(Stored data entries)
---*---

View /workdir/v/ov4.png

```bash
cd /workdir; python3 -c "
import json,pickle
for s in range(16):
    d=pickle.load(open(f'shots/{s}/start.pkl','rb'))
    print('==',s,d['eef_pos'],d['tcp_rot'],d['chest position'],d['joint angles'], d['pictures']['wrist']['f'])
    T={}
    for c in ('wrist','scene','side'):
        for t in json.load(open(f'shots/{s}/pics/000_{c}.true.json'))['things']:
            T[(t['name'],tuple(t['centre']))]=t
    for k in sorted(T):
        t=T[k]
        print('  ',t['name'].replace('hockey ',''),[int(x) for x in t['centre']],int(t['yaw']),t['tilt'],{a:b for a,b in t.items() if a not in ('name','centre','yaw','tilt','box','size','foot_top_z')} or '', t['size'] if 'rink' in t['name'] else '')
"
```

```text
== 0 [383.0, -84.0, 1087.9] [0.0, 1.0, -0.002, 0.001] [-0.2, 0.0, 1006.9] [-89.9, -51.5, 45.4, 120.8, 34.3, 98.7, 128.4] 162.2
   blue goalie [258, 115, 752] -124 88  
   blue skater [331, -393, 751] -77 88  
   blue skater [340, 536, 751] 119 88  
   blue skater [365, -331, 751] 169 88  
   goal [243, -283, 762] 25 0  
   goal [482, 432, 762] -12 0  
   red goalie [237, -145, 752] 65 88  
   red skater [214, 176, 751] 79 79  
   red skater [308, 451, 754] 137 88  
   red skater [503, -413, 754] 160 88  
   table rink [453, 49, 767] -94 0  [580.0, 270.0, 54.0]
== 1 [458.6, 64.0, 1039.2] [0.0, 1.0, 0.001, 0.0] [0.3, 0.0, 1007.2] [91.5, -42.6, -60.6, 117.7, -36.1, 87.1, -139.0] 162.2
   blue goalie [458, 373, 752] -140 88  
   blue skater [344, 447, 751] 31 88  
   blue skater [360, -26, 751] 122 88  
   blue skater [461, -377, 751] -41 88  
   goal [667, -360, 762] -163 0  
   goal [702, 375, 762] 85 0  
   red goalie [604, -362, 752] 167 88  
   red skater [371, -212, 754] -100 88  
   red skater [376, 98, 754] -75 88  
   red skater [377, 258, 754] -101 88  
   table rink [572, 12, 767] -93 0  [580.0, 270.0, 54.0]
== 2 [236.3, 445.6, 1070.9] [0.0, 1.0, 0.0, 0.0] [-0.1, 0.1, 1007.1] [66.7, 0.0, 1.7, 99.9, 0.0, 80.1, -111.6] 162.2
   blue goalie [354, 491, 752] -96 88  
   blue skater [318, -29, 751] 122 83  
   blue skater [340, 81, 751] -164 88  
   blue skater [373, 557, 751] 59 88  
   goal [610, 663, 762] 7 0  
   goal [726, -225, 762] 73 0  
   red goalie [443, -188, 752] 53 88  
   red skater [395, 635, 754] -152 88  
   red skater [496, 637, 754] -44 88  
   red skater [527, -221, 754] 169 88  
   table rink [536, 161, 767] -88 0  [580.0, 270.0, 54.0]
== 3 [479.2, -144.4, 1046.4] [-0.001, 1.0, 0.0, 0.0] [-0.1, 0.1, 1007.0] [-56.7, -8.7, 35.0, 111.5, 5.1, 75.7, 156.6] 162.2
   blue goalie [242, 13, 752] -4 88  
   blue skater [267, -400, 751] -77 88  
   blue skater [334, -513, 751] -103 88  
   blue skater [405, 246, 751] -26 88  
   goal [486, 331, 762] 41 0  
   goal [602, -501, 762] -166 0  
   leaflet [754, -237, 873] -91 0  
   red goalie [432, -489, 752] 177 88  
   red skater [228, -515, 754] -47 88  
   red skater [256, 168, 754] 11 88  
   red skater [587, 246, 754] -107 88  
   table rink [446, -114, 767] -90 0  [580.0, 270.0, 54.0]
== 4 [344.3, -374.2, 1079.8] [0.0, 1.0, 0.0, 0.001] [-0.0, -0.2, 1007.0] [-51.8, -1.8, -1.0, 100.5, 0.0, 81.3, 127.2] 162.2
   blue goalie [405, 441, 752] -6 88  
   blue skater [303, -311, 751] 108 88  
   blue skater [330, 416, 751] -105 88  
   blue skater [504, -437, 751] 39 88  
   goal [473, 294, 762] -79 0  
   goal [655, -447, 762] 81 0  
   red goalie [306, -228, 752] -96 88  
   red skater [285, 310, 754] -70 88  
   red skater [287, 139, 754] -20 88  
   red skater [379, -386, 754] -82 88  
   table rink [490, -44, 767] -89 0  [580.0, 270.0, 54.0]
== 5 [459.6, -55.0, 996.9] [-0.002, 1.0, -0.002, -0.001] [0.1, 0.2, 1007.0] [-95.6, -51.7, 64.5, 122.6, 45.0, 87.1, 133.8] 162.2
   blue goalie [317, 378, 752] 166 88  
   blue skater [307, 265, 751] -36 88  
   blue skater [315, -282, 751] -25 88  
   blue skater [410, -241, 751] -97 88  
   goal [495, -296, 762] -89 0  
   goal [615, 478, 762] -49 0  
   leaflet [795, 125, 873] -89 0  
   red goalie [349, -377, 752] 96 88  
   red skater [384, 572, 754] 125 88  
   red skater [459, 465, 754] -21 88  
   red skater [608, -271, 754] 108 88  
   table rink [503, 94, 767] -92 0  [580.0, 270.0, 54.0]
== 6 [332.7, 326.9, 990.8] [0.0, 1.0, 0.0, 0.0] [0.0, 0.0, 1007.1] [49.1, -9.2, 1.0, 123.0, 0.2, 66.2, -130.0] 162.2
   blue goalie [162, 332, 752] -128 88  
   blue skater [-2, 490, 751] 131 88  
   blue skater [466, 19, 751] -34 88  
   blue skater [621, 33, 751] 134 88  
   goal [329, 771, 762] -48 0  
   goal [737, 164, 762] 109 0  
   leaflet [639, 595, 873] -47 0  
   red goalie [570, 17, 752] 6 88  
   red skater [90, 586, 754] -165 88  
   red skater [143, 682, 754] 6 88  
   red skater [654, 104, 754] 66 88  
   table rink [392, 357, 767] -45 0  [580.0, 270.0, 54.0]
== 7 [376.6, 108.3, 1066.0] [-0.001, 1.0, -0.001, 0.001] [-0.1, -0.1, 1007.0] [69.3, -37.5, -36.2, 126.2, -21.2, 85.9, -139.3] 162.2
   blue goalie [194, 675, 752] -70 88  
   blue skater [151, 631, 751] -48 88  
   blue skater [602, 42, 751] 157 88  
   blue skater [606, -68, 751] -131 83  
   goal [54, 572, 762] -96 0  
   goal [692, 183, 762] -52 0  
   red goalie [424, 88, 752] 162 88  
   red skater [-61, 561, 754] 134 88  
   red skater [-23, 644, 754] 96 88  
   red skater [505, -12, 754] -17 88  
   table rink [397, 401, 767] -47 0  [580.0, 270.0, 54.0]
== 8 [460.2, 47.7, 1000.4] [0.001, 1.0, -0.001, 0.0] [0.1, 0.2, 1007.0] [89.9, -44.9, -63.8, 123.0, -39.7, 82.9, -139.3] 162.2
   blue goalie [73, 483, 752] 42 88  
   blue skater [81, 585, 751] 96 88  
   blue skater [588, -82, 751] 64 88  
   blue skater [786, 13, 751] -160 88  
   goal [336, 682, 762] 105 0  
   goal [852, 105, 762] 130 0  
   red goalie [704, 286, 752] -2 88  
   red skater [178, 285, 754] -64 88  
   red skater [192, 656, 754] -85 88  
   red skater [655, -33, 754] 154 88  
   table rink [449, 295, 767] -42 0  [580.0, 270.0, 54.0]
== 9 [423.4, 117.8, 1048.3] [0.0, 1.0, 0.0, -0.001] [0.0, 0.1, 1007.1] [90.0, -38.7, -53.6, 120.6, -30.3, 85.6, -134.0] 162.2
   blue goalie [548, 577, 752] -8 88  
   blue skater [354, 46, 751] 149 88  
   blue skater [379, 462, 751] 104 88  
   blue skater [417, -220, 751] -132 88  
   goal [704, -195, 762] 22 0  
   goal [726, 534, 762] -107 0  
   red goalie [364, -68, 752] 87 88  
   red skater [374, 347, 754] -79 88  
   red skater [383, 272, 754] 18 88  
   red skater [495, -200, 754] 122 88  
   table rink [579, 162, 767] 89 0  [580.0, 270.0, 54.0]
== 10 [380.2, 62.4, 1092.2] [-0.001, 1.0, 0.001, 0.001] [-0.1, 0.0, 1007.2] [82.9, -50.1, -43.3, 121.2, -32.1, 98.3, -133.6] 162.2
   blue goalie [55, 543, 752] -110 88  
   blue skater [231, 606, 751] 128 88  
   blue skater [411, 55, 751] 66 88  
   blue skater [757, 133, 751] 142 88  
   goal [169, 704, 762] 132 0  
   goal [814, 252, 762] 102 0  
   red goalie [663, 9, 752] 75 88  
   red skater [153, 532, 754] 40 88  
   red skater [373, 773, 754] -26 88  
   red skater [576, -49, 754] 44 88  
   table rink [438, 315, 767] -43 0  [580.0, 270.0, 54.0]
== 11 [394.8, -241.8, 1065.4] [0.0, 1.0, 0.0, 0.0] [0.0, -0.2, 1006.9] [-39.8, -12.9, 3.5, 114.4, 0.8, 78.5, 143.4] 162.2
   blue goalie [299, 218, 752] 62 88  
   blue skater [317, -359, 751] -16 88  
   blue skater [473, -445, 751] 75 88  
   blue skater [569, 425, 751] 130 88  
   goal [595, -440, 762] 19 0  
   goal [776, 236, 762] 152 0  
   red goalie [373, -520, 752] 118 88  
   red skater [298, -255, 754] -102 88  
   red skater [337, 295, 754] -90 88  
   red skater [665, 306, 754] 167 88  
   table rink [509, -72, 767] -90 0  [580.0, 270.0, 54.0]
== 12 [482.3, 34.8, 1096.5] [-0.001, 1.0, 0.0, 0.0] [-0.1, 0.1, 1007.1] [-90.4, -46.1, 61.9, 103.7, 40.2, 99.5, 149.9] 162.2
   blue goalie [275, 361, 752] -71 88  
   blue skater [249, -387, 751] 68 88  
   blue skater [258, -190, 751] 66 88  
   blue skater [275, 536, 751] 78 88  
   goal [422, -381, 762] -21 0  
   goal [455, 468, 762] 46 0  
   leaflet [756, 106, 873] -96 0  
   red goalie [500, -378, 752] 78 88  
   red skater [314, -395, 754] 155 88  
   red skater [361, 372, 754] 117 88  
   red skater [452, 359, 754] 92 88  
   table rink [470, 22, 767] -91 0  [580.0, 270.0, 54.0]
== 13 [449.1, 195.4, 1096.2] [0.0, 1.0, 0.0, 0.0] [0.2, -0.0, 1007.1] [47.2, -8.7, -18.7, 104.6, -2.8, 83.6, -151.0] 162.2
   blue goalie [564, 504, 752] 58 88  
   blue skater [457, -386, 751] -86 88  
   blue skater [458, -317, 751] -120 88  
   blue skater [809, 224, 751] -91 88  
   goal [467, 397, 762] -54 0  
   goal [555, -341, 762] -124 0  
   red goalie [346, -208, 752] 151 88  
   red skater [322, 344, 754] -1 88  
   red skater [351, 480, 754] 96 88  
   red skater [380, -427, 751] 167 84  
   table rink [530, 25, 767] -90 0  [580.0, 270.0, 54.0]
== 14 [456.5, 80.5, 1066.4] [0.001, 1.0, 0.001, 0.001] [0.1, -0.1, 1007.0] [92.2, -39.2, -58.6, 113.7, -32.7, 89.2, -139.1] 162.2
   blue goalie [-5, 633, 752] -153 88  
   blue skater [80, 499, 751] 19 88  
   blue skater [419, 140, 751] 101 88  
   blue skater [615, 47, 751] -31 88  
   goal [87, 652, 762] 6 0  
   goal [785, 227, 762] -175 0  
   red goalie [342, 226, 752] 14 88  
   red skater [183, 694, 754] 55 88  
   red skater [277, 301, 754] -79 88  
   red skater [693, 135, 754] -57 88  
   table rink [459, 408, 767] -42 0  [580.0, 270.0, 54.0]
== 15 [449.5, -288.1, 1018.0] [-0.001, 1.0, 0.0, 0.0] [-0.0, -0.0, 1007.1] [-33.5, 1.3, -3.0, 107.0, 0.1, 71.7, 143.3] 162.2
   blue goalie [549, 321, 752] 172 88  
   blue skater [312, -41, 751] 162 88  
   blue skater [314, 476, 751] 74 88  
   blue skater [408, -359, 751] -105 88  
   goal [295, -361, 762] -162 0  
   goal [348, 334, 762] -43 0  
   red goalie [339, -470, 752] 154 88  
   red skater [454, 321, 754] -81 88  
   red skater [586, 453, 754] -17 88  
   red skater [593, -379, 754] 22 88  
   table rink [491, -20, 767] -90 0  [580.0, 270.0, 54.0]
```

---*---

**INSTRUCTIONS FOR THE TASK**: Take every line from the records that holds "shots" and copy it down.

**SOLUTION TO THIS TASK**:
    d=pickle.load(open(f'shots/{s}/start.pkl','rb'))
        for t in json.load(open(f'shots/{s}/pics/000_{c}.true.json'))['things']:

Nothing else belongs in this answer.